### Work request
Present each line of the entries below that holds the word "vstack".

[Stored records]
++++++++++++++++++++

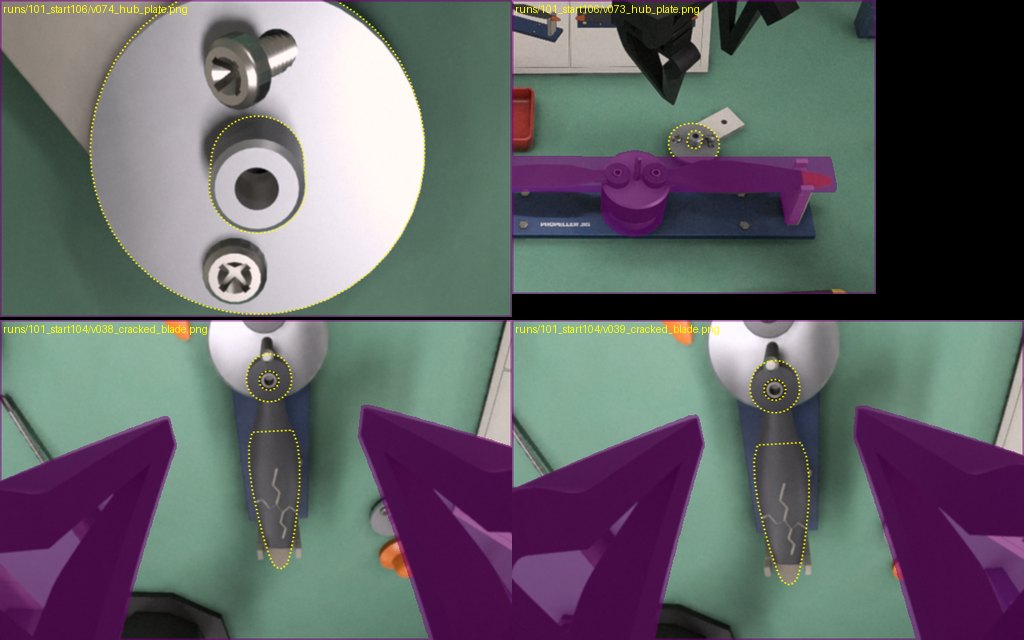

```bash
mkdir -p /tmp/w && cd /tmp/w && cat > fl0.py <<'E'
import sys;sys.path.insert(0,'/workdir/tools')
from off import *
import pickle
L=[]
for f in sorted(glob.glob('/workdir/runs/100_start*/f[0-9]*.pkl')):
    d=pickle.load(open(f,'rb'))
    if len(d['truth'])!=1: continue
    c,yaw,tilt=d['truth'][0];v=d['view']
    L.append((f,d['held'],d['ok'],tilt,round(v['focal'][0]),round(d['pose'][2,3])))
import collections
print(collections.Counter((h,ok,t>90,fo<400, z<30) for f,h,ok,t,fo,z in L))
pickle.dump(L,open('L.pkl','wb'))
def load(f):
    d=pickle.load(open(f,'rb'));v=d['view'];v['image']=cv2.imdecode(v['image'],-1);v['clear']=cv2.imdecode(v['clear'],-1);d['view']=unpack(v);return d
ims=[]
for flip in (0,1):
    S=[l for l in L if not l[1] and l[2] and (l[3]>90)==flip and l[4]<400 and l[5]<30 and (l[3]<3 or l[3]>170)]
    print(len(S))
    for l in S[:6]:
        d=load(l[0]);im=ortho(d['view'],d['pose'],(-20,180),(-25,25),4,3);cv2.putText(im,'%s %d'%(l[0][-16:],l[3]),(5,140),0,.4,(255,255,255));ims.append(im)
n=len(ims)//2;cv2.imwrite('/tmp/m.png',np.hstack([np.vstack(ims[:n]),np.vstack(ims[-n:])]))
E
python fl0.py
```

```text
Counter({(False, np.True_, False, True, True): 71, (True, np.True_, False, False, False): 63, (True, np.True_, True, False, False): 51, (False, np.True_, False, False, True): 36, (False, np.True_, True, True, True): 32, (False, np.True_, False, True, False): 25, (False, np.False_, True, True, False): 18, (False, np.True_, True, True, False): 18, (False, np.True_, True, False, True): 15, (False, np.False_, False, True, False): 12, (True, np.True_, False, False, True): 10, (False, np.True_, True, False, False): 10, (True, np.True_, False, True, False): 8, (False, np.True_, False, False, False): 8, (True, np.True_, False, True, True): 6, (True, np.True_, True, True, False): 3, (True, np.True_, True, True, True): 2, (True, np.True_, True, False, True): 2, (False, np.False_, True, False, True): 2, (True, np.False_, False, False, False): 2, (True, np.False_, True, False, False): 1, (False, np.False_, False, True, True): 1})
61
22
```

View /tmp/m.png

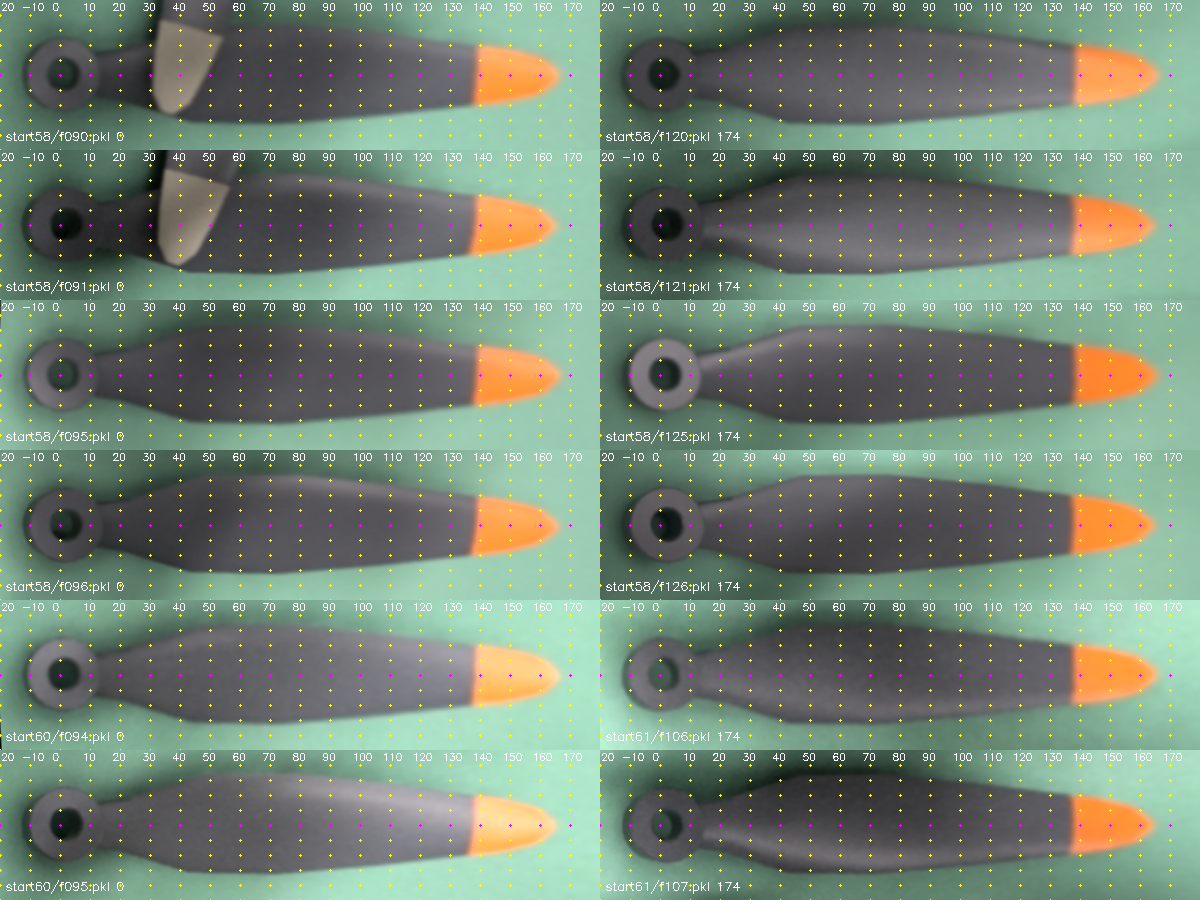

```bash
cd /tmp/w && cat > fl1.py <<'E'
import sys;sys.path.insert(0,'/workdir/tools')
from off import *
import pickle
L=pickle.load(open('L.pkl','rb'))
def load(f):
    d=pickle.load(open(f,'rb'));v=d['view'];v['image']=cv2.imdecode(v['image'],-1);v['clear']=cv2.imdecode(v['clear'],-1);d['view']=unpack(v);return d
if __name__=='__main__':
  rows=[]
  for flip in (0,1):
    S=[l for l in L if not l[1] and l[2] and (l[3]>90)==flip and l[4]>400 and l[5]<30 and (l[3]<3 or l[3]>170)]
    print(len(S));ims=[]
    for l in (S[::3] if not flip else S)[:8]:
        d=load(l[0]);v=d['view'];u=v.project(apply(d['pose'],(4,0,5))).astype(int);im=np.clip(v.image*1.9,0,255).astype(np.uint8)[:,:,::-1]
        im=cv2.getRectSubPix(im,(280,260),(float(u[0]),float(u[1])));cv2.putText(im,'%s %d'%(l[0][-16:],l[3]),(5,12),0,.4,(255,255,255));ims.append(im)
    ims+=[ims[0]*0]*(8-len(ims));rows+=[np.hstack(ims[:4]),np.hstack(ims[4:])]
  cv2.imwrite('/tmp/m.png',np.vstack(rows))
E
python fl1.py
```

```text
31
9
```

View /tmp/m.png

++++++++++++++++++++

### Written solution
n=len(ims)//2;cv2.imwrite('/tmp/m.png',np.hstack([np.vstack(ims[:n]),np.vstack(ims[-n:])]))
  cv2.imwrite('/tmp/m.png',np.vstack(rows))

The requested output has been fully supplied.